Все шло своим чередом. Подготовка диссертации под руководством Кэпа Энсона, затем работа на факультете в качестве преподавателя и — далее — в должности помощника профессора. И все это не было Жизнью. (Брейд машинально преодолевал уличный водоворот с легкостью человека, который верит, что его машина сама помнит дорогу домой и торопится, чуя гараж издалека.)

Университет был участком жизни, наподобие омута, который составляет только часть реки. Миновав отдаленные ручейки и речушки детства, студенты попадали из них в главное русло потока и плыли мимо, пока течение не уносило их все дальше и дальше, через страны, неизвестные Брейду. А он оставался позади, все в том же академическом омуте.

И пока он в нем пребывал, студенты становились все моложе. В первые годы преподавания он был почти ровесником своих учеников и немного стеснялся собственного высокого положения. Но теперь (сколько же лет прошло с тех пор? Боже милосердный, семнадцать!) ему уже не к чему было принимать внушительный вид. Его лицо, его руки с набухшими венами говорили сами за себя. Студенты величали его профессором и были с ним вежливы — обычная дань, воздаваемая старшим в этом мире вечной юности. Но и в омуте академического мирка существовали свои искусственные градации, свой незыблемый критерий для оценки большей или меньшей общественной значимости.
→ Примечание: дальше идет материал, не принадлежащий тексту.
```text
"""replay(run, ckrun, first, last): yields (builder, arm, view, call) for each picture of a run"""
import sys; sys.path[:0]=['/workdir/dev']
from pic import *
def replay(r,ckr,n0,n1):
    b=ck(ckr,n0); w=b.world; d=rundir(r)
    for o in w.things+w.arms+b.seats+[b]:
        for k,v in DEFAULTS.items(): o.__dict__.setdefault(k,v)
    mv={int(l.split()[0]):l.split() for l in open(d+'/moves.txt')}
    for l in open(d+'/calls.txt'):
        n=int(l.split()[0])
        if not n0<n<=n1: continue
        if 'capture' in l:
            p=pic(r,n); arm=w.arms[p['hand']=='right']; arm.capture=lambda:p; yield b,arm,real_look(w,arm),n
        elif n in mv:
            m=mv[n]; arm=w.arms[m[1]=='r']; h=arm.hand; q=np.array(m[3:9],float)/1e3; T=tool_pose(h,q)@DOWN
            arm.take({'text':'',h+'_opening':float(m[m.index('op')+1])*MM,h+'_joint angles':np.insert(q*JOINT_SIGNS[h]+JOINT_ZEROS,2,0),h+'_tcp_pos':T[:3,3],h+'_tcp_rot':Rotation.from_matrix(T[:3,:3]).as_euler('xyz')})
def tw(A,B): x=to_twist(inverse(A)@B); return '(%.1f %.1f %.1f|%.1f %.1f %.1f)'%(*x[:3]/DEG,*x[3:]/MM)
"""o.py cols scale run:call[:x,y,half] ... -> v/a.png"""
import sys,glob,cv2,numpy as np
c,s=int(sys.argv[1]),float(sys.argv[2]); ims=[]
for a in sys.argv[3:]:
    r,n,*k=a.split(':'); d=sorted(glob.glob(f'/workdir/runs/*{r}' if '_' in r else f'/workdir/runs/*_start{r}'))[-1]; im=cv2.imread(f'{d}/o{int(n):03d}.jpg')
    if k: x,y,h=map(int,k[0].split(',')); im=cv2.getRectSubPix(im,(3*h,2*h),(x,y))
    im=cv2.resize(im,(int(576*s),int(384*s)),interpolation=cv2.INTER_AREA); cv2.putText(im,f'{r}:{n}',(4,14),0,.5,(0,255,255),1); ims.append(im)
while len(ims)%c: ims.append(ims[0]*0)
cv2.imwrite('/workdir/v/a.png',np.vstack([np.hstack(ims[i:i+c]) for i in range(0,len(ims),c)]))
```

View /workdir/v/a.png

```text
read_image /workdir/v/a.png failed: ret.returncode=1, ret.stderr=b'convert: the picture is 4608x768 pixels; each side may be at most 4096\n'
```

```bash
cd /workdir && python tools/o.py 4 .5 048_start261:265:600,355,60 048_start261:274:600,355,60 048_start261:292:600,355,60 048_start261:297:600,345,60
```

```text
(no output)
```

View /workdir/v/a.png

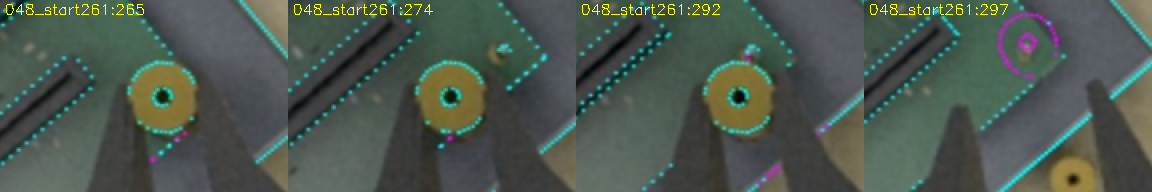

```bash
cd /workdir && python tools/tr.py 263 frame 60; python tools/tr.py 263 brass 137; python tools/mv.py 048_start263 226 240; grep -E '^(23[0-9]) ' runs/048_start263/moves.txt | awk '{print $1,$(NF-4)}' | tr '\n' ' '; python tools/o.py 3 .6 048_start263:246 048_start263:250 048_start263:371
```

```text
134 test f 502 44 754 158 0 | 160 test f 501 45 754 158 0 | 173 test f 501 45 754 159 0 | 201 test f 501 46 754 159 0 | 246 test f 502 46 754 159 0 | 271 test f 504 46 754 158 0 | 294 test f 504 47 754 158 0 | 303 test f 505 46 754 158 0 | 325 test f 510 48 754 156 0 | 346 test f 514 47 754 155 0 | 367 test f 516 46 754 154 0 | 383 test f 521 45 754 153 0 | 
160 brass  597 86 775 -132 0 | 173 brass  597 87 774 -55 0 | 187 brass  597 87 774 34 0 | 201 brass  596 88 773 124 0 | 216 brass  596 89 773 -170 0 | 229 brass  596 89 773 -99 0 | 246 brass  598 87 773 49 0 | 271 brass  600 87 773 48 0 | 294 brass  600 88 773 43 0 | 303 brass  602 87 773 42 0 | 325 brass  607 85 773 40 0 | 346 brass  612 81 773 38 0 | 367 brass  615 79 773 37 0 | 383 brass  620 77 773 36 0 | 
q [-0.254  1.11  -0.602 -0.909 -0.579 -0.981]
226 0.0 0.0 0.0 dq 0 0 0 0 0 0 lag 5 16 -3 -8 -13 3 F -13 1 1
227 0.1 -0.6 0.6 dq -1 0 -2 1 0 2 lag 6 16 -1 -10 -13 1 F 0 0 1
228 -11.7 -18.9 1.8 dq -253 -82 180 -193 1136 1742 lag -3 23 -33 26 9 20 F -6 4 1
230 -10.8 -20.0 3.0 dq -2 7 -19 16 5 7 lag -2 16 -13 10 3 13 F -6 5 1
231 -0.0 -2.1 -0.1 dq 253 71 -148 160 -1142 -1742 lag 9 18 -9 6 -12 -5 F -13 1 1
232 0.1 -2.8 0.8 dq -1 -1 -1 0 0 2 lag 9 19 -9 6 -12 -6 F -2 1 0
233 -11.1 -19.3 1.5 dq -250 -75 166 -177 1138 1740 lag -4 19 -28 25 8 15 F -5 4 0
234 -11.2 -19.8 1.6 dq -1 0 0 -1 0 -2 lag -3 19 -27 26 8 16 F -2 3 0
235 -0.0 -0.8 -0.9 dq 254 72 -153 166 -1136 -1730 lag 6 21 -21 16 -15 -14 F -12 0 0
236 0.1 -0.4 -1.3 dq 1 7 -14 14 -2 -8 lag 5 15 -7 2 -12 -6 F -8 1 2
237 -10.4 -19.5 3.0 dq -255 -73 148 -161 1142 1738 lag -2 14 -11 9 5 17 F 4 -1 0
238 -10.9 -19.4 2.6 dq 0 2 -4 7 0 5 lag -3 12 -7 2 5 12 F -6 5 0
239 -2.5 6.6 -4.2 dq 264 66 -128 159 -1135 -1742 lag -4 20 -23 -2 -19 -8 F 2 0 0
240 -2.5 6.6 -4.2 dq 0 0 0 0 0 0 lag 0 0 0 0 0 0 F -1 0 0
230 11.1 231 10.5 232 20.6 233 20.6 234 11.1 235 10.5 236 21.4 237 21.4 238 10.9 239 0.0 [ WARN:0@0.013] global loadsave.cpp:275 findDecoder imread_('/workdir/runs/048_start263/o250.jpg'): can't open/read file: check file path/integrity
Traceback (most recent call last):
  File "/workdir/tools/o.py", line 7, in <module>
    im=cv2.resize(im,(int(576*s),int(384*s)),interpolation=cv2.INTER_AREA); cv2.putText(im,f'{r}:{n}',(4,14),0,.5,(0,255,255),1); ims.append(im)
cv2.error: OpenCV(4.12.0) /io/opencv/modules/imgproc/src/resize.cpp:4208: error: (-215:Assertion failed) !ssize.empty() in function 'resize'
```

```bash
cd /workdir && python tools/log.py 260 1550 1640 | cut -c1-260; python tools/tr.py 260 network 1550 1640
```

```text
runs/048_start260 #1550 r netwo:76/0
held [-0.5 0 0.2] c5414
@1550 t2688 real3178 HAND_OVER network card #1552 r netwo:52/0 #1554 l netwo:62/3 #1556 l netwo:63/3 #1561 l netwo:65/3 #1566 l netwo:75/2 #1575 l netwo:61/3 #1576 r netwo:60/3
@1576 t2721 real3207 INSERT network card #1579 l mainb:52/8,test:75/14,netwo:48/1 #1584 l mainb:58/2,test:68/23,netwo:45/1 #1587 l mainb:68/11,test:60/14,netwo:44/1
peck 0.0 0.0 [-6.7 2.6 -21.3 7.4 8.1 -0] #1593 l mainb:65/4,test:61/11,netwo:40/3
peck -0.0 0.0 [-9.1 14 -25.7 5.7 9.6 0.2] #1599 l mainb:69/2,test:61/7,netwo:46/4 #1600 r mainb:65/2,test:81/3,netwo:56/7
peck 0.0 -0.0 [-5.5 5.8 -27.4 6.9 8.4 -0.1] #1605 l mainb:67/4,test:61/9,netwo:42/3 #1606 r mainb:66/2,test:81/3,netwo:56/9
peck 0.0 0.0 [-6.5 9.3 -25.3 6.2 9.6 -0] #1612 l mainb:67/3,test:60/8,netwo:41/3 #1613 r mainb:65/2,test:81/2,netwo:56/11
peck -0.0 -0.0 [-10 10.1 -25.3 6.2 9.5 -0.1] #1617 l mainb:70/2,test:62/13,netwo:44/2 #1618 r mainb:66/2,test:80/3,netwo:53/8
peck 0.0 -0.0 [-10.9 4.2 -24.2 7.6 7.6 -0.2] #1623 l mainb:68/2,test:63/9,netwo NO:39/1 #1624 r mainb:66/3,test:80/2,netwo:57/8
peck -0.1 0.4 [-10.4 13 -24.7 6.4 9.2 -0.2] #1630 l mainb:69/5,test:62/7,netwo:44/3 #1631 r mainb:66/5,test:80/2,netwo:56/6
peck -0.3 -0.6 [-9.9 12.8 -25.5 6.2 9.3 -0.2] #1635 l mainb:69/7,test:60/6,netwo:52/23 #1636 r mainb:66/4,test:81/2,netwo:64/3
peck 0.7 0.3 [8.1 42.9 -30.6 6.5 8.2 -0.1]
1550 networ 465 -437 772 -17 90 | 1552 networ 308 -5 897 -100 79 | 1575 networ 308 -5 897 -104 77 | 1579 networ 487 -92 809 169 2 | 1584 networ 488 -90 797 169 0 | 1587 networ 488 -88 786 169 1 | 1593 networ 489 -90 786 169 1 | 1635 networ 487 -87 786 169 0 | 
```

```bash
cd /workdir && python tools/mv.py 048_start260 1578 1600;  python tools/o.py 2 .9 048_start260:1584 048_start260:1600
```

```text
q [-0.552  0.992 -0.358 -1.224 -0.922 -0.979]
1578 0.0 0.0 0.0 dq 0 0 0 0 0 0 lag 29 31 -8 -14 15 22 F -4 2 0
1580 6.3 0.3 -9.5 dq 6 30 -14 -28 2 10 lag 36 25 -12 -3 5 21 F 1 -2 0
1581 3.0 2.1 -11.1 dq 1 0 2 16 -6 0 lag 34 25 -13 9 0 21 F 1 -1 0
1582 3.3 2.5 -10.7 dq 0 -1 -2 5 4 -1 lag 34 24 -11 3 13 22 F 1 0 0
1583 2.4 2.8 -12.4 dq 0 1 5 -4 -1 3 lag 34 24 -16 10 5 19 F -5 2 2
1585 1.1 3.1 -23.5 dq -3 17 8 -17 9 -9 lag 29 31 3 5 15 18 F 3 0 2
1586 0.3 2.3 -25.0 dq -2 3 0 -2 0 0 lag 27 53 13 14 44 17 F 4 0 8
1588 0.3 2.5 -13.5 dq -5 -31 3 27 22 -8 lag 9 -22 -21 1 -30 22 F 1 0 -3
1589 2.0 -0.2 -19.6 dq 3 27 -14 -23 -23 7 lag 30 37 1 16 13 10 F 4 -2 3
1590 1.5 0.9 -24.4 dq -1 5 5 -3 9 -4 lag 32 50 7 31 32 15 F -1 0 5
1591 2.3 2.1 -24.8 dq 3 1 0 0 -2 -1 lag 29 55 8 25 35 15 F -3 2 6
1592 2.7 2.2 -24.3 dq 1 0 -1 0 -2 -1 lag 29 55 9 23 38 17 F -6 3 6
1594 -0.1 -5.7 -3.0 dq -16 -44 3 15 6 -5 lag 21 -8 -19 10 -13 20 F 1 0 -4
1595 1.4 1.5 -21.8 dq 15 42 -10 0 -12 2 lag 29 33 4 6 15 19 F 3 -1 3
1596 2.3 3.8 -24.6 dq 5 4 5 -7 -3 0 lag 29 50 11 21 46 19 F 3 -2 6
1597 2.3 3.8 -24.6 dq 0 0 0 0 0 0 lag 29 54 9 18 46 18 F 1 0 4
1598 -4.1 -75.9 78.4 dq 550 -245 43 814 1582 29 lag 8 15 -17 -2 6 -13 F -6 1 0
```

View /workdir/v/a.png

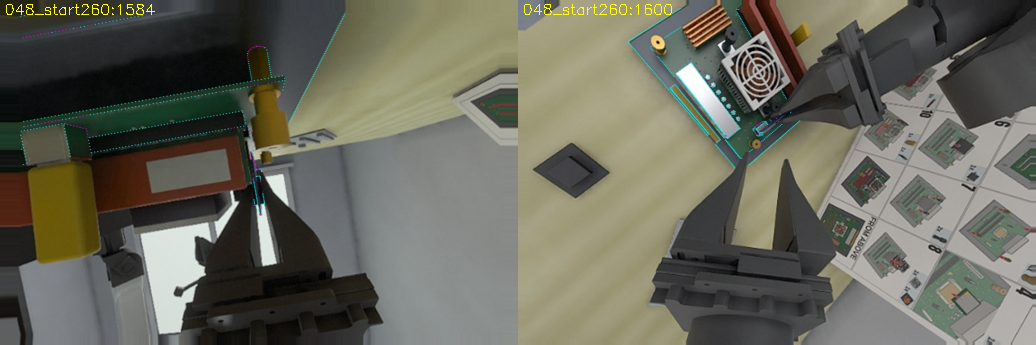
Существовала, например, магическая разделительная черта, перед которой остановился Брейд. Это была граница между должностью помощника профессора (занимаемой Брейдом уже одиннадцать лет) и следующим, более высоким рангом адъюнкт-профессора — черта, которую Брейду явно не давали перейти, по крайней мере последние три года.

Светофор стал зеленым, и он двинулся вперед, машинально нажав на акселератор.

Манящие слова — «постоянная должность» и еще одно слово «уверенность» стояли за пограничной чертой. По эту сторону границы он оставался внештатным преподавателем, и его могли уволить в любое время по любому поводу или вообще без повода. Стоило только не возобновить с ним договора, вот и все. Перейдя черту, он стал бы адъюнкт-профессором, и тогда его могли уволить только на определенном основании, причем таких «оснований» было весьма немного. Он был бы пожизненно в безопасности. Но теперь, после того, что случилось с его учеником, эта граница снова отдалилась за пределы досягаемости. Впереди, сквозь ветки сикомора, растущего в палисаднике, замелькал свет из окон его дома.

Конечно, Дорис будет беспокоиться только об одном — не помешает ли это его повышению в должности. Он уже представлял себе, как уверяет ее, что не обязан отвечать за случаи подобного рода. «Если бы это было так, — думал он, — если бы это действительно было так».

Дорис встретила его у входа. Когда машина подъезжала к дому, в одном из окон гостиной зашевелилась занавеска, и Брейд понял, что жена его ждет. Он виновато подумал, что следовало позвонить. Правда, ему и раньше случалось запаздывать, ничего страшного в этом не было. И все же… Ведь, по правде говоря, он стремился — и совершенно сознательно — уклониться от разговора. О господи, что же сказать ей теперь? Извиниться, что не позвонил? Быстро заговорить на нейтральную тему? Спросить про Энсона? Что именно?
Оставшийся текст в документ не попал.